Le journal El Balagh, propriété de l’ancien joueur de football Rabah Madjer, a bénéficié de 30 milliards de centimes. « Ce journal a continué à bénéficier de la publicité malgré qu’il n’apparaissait plus. Nous avons trouvé que des hebdomadaires paraissent trois fois par semaine rien que pour avoir de la publicité. Et, il ya des journaux qui paraissaient que le jour où ils recevaient de la pub. D’autres titres tiraient uniquement 2000 exemplaires par jour parce qu’il s’agit du seuil minimum pour accéder à la pub », a détaillé le PDG de l’ANEP.

« Malgré ces sommes, les directeurs de journaux se plaignent de la réduction de la publicité publique pour priver leurs salariés et leurs journalistes de leurs droits. Ce que ces journaux ont gagné suffit pour couvrir les salaires des employés pendant longtemps », a souligné Larbi Ouenoughi.

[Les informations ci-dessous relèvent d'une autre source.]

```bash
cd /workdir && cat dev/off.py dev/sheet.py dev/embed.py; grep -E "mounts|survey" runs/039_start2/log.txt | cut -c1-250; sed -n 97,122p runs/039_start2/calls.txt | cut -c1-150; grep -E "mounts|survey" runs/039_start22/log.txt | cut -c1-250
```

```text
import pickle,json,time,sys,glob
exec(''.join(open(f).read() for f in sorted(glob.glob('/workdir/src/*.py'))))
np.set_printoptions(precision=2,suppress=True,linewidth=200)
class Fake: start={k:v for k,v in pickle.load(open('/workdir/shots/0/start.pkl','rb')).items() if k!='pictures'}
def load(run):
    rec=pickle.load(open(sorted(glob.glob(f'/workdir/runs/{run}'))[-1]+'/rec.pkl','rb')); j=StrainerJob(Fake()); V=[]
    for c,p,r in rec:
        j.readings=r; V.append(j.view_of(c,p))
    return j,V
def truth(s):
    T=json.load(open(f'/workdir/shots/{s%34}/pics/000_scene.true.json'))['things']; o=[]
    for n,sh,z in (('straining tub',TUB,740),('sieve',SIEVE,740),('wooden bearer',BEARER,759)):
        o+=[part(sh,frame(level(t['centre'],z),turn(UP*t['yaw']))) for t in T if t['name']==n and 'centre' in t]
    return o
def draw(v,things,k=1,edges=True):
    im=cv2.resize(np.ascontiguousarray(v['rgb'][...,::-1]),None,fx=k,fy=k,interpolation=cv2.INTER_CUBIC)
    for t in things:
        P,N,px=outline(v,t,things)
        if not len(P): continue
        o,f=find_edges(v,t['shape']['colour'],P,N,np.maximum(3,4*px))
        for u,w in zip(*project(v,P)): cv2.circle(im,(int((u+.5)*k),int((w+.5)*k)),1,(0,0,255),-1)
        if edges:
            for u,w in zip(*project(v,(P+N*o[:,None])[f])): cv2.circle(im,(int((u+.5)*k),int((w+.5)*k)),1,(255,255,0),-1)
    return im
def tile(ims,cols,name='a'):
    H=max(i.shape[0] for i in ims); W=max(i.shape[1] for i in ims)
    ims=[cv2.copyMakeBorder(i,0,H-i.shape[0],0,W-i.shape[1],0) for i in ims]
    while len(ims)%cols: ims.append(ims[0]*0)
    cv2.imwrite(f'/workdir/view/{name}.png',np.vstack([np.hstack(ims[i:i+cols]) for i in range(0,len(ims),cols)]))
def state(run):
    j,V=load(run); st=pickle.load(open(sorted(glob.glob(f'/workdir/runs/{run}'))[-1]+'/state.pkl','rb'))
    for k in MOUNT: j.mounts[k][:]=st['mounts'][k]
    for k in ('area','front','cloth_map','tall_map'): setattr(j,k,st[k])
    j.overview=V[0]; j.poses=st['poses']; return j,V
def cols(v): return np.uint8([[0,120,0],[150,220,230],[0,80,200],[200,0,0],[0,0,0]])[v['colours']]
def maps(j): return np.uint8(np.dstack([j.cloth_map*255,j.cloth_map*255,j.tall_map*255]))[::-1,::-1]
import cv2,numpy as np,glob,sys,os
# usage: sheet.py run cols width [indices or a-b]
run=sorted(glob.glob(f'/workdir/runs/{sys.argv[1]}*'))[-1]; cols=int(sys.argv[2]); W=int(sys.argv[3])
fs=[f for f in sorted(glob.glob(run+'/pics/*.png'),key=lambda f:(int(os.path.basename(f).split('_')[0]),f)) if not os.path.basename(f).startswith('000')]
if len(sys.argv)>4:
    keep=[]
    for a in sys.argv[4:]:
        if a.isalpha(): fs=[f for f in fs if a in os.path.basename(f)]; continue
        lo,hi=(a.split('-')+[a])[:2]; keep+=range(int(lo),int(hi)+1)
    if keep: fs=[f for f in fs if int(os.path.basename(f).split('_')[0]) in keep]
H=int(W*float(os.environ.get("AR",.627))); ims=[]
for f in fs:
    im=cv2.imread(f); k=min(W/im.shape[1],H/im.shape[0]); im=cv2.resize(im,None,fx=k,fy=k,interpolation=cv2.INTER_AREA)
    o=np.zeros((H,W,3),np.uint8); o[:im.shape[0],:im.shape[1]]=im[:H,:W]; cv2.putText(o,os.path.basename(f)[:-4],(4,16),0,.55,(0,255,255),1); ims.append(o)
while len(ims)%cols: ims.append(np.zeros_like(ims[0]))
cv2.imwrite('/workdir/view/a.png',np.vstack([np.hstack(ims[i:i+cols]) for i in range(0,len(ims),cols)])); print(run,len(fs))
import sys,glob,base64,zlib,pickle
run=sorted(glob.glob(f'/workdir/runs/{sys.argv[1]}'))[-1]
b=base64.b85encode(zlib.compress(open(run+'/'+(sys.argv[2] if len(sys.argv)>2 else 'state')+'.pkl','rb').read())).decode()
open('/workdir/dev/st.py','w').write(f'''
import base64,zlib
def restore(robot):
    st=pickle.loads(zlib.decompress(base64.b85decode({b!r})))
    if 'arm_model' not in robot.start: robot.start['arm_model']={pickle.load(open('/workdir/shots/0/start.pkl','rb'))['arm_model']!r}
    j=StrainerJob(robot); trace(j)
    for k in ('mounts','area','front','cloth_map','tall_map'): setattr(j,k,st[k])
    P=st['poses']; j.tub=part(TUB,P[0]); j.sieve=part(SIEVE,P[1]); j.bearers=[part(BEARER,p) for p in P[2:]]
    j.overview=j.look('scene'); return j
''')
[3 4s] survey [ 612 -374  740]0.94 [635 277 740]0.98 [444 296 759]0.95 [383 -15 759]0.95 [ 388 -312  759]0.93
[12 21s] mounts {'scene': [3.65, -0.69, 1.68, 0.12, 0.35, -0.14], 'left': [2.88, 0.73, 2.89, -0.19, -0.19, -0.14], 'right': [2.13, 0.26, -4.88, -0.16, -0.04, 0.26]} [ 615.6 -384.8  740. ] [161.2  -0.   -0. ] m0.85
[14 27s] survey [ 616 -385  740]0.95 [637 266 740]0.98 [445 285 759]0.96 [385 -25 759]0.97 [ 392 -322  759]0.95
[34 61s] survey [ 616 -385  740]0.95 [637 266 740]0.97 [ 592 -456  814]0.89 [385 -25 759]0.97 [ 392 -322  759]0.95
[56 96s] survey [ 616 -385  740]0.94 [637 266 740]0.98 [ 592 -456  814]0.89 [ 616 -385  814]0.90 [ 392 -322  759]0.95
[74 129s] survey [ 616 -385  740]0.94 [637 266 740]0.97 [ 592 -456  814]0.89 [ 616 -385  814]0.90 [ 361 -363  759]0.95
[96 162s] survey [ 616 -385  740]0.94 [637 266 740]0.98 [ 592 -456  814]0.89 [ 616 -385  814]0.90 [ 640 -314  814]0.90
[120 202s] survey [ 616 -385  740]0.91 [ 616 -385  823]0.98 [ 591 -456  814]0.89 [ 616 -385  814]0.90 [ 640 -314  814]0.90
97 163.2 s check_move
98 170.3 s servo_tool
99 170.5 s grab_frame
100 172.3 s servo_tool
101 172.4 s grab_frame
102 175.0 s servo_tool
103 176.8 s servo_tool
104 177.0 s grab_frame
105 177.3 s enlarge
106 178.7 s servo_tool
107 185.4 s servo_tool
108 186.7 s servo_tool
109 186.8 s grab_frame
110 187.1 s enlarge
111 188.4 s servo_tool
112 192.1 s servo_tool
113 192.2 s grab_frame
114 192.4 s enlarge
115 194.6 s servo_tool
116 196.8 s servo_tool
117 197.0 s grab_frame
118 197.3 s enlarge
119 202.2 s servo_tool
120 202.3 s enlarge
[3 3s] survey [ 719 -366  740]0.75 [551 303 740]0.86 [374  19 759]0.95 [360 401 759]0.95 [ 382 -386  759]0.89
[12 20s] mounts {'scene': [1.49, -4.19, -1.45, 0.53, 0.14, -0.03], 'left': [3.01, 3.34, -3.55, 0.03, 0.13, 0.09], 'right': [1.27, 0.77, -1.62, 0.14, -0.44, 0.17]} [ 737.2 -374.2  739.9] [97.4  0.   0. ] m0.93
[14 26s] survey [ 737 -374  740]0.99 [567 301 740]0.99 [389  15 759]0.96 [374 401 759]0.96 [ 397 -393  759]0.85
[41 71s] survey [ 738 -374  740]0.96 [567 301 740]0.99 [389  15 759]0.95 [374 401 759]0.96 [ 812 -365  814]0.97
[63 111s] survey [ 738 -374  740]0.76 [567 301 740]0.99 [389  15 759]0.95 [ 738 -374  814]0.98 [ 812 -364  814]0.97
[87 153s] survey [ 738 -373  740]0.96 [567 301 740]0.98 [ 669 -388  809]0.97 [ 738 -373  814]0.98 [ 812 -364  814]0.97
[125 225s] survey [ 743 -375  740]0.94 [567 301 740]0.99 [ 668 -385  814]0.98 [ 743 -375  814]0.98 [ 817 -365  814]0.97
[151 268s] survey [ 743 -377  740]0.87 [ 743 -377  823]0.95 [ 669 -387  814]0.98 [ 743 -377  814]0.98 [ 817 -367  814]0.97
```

Le PDG de l’ANEP a découvert que 40 journaux sortaient sous des prête-noms. Ils sont la propriété de députés, de sénateurs, de sportifs et de fils de hauts responsables. Des critères sont, selon lui, à l’étude pour la publicité dans la presse électronique. Cela va de pair avec l’élaboration d’un projet de loi sur la presse électronique qui sera prêt en septembre 2020.

D’après Larbi Ouenoughi, le paramètre d’évaluation de l’audience d’un média électronique est plus facile que pour un journal. Une audience qui s’apprécie avec le nombre de clics alors que les journaux ne communiquent pas souvent les chiffres des invendus.